Evolution of soil properties and plant communities along an extreme edaphic gradient

Abstract

Plant-litter-soil interactions were investigated along a soil chronosequence occurring on five coastal terraces in northern California that range in age from about 100 000 to 500 000 YBP. Soil and plant communities vary dramatically and consist of slightly acidic, fertile soils supporting highly productive mixed-conifer forests on the youngest terrace to highly acidic, infertile soils supporting pygmy forests of dwarf (< 3 m) conifers and Ericaceae species on the older terraces. Soil genesis, soil nutrient status, soil acidity and plant community structure reach a steady-state after approximately 250 000 years.
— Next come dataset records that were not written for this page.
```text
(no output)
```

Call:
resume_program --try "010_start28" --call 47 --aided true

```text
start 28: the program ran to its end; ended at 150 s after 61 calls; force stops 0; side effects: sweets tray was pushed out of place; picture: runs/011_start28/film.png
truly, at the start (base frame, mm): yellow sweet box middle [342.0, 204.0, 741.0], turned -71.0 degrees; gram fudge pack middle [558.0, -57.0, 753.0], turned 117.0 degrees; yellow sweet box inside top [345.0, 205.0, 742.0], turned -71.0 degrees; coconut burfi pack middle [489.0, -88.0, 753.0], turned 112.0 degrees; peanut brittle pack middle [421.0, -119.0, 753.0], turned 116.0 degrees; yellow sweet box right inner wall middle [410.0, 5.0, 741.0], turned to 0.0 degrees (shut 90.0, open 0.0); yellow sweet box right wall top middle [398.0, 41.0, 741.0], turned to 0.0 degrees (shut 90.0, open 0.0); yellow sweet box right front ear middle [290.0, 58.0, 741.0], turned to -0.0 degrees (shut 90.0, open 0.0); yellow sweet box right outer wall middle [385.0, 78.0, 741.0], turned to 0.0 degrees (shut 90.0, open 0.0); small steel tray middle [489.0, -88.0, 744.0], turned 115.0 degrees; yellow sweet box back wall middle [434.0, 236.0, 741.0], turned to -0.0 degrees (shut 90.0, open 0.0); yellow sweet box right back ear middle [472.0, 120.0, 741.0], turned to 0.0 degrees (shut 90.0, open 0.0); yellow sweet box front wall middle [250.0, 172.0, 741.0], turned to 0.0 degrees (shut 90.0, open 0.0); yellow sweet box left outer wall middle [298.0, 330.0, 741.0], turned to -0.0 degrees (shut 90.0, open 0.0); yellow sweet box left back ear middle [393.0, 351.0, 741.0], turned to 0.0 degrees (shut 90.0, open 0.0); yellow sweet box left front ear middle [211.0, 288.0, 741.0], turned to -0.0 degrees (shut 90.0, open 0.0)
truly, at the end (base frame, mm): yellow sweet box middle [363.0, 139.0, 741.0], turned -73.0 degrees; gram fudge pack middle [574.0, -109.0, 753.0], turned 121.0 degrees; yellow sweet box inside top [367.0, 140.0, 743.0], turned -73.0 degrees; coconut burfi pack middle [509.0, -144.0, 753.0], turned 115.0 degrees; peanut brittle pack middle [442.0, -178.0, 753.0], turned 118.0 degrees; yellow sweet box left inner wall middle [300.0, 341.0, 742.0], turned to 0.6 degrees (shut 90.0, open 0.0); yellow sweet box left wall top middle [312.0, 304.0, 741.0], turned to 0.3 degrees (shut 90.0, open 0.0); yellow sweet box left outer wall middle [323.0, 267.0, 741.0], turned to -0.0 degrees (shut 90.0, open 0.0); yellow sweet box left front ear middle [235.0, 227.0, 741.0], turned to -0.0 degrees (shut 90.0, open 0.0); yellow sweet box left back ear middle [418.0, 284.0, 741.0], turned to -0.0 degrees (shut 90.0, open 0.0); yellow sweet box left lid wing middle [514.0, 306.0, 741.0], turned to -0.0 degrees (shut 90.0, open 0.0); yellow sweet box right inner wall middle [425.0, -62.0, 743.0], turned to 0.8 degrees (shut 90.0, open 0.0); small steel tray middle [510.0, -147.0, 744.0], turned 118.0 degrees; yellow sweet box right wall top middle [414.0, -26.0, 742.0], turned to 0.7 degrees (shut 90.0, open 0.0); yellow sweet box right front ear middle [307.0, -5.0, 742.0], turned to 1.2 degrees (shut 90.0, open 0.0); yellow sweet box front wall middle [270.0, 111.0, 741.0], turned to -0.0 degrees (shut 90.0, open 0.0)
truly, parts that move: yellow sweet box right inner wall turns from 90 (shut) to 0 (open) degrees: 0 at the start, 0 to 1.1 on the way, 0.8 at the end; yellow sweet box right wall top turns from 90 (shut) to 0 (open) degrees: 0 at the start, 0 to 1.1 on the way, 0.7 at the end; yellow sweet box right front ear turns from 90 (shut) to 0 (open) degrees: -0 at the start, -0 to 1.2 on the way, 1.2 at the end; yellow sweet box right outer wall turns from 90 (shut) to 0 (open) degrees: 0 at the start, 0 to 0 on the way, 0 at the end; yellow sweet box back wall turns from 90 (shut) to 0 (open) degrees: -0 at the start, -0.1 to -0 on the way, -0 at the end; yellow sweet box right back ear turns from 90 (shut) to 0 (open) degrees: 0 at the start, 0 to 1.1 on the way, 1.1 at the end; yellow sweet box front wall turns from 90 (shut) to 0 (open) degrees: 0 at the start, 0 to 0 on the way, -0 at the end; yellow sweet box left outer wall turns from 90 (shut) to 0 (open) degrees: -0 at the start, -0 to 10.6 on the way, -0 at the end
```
All major species of the pygmy forest are polyphenol-rich, and those species that also grow elsewhere on the gradient have their highest concentrations of extractable polyphenols when growing on the most highly acidic, infertile sites. Polyphenols provide several beneficial effects on highly acidic and infertile soils, such as nutrient conservation, detoxification of soluble aluminum and enhanced phosphorus availability. Polyphenols may also provide some plant species with a competitive advantage by altering nitrogen cycling, allowing these plants to alter forest succession. The convergent evolution of polyphenol-rich plant communities on highly infertile soils throughout the world may be due to the ability of polyphenols to ameliorate acid soil infertility factors and regulate the nitrogen cycle.